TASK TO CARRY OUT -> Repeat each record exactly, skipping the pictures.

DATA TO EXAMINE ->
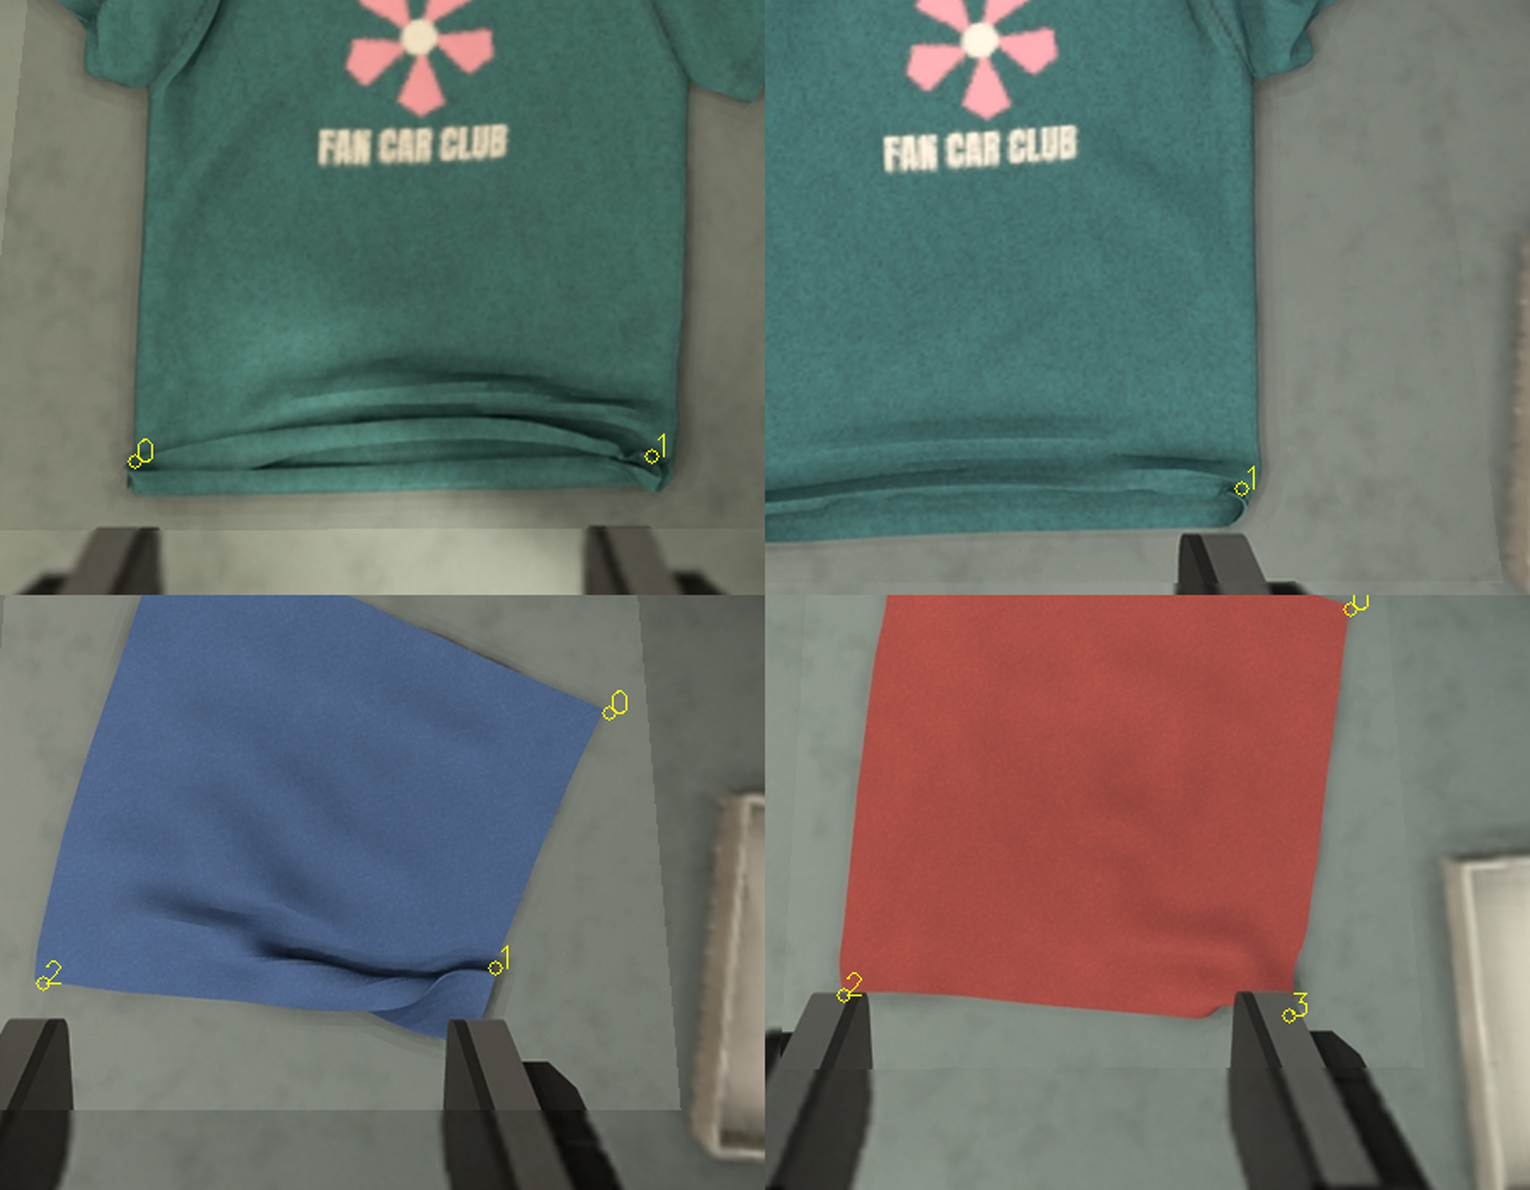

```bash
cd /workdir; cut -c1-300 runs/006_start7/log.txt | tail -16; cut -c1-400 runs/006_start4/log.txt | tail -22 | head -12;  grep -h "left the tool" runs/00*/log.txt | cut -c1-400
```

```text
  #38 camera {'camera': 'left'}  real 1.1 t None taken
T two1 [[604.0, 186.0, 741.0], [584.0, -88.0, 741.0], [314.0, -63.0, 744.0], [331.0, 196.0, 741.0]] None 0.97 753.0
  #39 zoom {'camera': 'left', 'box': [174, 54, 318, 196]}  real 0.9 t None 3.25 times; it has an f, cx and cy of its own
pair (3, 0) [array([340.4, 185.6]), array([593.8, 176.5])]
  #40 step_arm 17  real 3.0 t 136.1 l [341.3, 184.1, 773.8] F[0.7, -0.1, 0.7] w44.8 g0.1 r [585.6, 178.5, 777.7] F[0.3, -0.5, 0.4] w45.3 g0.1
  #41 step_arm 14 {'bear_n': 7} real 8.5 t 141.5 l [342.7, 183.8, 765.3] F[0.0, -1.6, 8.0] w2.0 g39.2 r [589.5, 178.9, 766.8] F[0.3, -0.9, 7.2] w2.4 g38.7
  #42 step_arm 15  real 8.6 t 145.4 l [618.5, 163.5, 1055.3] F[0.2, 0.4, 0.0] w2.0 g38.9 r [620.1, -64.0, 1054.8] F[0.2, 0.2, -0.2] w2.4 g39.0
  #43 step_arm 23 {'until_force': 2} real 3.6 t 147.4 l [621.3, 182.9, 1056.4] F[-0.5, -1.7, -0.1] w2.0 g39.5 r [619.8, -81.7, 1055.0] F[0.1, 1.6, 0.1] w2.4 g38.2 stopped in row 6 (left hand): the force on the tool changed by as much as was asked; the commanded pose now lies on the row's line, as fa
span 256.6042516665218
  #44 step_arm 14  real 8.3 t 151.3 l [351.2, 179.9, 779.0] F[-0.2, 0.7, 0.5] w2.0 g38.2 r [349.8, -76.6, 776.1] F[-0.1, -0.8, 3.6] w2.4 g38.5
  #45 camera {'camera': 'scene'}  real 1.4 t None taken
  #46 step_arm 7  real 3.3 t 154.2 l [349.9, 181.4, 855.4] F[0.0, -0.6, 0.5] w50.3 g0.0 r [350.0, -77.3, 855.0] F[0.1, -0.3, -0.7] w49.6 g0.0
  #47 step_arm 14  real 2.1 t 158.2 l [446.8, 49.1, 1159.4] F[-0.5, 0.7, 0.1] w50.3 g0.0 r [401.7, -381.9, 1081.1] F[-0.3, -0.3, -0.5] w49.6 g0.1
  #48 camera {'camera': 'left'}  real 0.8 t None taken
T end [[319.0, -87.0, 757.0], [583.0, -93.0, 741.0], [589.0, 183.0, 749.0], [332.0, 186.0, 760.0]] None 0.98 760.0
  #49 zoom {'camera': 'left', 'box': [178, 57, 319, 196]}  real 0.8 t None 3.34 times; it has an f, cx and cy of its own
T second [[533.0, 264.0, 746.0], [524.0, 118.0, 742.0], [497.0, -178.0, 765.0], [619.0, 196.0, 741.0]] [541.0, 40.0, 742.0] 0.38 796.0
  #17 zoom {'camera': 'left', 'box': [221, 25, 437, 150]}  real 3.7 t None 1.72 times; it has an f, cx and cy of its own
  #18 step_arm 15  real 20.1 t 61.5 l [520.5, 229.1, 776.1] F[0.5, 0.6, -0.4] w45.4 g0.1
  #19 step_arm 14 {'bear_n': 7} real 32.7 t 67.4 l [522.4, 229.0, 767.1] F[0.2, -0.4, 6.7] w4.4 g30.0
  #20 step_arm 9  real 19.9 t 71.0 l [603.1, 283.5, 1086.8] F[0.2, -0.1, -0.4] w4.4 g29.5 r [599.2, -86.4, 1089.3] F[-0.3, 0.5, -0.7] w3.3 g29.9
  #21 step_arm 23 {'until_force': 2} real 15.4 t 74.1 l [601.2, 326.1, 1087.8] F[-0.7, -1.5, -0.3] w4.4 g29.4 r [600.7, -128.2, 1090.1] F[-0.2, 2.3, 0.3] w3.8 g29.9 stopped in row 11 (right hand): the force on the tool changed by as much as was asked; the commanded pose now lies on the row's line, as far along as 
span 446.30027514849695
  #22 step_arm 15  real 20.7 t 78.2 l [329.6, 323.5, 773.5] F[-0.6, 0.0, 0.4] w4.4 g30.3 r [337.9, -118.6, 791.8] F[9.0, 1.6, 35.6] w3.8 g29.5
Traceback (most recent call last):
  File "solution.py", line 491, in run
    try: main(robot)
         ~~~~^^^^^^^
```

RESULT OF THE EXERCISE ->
```bash
cd /workdir; cut -c1-300 runs/006_start7/log.txt | tail -16; cut -c1-400 runs/006_start4/log.txt | tail -22 | head -12;  grep -h "left the tool" runs/00*/log.txt | cut -c1-400
```

```text
  #38 camera {'camera': 'left'}  real 1.1 t None taken
T two1 [[604.0, 186.0, 741.0], [584.0, -88.0, 741.0], [314.0, -63.0, 744.0], [331.0, 196.0, 741.0]] None 0.97 753.0
  #39 zoom {'camera': 'left', 'box': [174, 54, 318, 196]}  real 0.9 t None 3.25 times; it has an f, cx and cy of its own
pair (3, 0) [array([340.4, 185.6]), array([593.8, 176.5])]
  #40 step_arm 17  real 3.0 t 136.1 l [341.3, 184.1, 773.8] F[0.7, -0.1, 0.7] w44.8 g0.1 r [585.6, 178.5, 777.7] F[0.3, -0.5, 0.4] w45.3 g0.1
  #41 step_arm 14 {'bear_n': 7} real 8.5 t 141.5 l [342.7, 183.8, 765.3] F[0.0, -1.6, 8.0] w2.0 g39.2 r [589.5, 178.9, 766.8] F[0.3, -0.9, 7.2] w2.4 g38.7
  #42 step_arm 15  real 8.6 t 145.4 l [618.5, 163.5, 1055.3] F[0.2, 0.4, 0.0] w2.0 g38.9 r [620.1, -64.0, 1054.8] F[0.2, 0.2, -0.2] w2.4 g39.0
  #43 step_arm 23 {'until_force': 2} real 3.6 t 147.4 l [621.3, 182.9, 1056.4] F[-0.5, -1.7, -0.1] w2.0 g39.5 r [619.8, -81.7, 1055.0] F[0.1, 1.6, 0.1] w2.4 g38.2 stopped in row 6 (left hand): the force on the tool changed by as much as was asked; the commanded pose now lies on the row's line, as fa
span 256.6042516665218
  #44 step_arm 14  real 8.3 t 151.3 l [351.2, 179.9, 779.0] F[-0.2, 0.7, 0.5] w2.0 g38.2 r [349.8, -76.6, 776.1] F[-0.1, -0.8, 3.6] w2.4 g38.5
  #45 camera {'camera': 'scene'}  real 1.4 t None taken
  #46 step_arm 7  real 3.3 t 154.2 l [349.9, 181.4, 855.4] F[0.0, -0.6, 0.5] w50.3 g0.0 r [350.0, -77.3, 855.0] F[0.1, -0.3, -0.7] w49.6 g0.0
  #47 step_arm 14  real 2.1 t 158.2 l [446.8, 49.1, 1159.4] F[-0.5, 0.7, 0.1] w50.3 g0.0 r [401.7, -381.9, 1081.1] F[-0.3, -0.3, -0.5] w49.6 g0.1
  #48 camera {'camera': 'left'}  real 0.8 t None taken
T end [[319.0, -87.0, 757.0], [583.0, -93.0, 741.0], [589.0, 183.0, 749.0], [332.0, 186.0, 760.0]] None 0.98 760.0
  #49 zoom {'camera': 'left', 'box': [178, 57, 319, 196]}  real 0.8 t None 3.34 times; it has an f, cx and cy of its own
T second [[533.0, 264.0, 746.0], [524.0, 118.0, 742.0], [497.0, -178.0, 765.0], [619.0, 196.0, 741.0]] [541.0, 40.0, 742.0] 0.38 796.0
  #17 zoom {'camera': 'left', 'box': [221, 25, 437, 150]}  real 3.7 t None 1.72 times; it has an f, cx and cy of its own
  #18 step_arm 15  real 20.1 t 61.5 l [520.5, 229.1, 776.1] F[0.5, 0.6, -0.4] w45.4 g0.1
  #19 step_arm 14 {'bear_n': 7} real 32.7 t 67.4 l [522.4, 229.0, 767.1] F[0.2, -0.4, 6.7] w4.4 g30.0
  #20 step_arm 9  real 19.9 t 71.0 l [603.1, 283.5, 1086.8] F[0.2, -0.1, -0.4] w4.4 g29.5 r [599.2, -86.4, 1089.3] F[-0.3, 0.5, -0.7] w3.3 g29.9
  #21 step_arm 23 {'until_force': 2} real 15.4 t 74.1 l [601.2, 326.1, 1087.8] F[-0.7, -1.5, -0.3] w4.4 g29.4 r [600.7, -128.2, 1090.1] F[-0.2, 2.3, 0.3] w3.8 g29.9 stopped in row 11 (right hand): the force on the tool changed by as much as was asked; the commanded pose now lies on the row's line, as far along as 
span 446.30027514849695
  #22 step_arm 15  real 20.7 t 78.2 l [329.6, 323.5, 773.5] F[-0.6, 0.0, 0.4] w4.4 g30.3 r [337.9, -118.6, 791.8] F[9.0, 1.6, 35.6] w3.8 g29.5
Traceback (most recent call last):
  File "solution.py", line 491, in run
    try: main(robot)
         ~~~~^^^^^^^
```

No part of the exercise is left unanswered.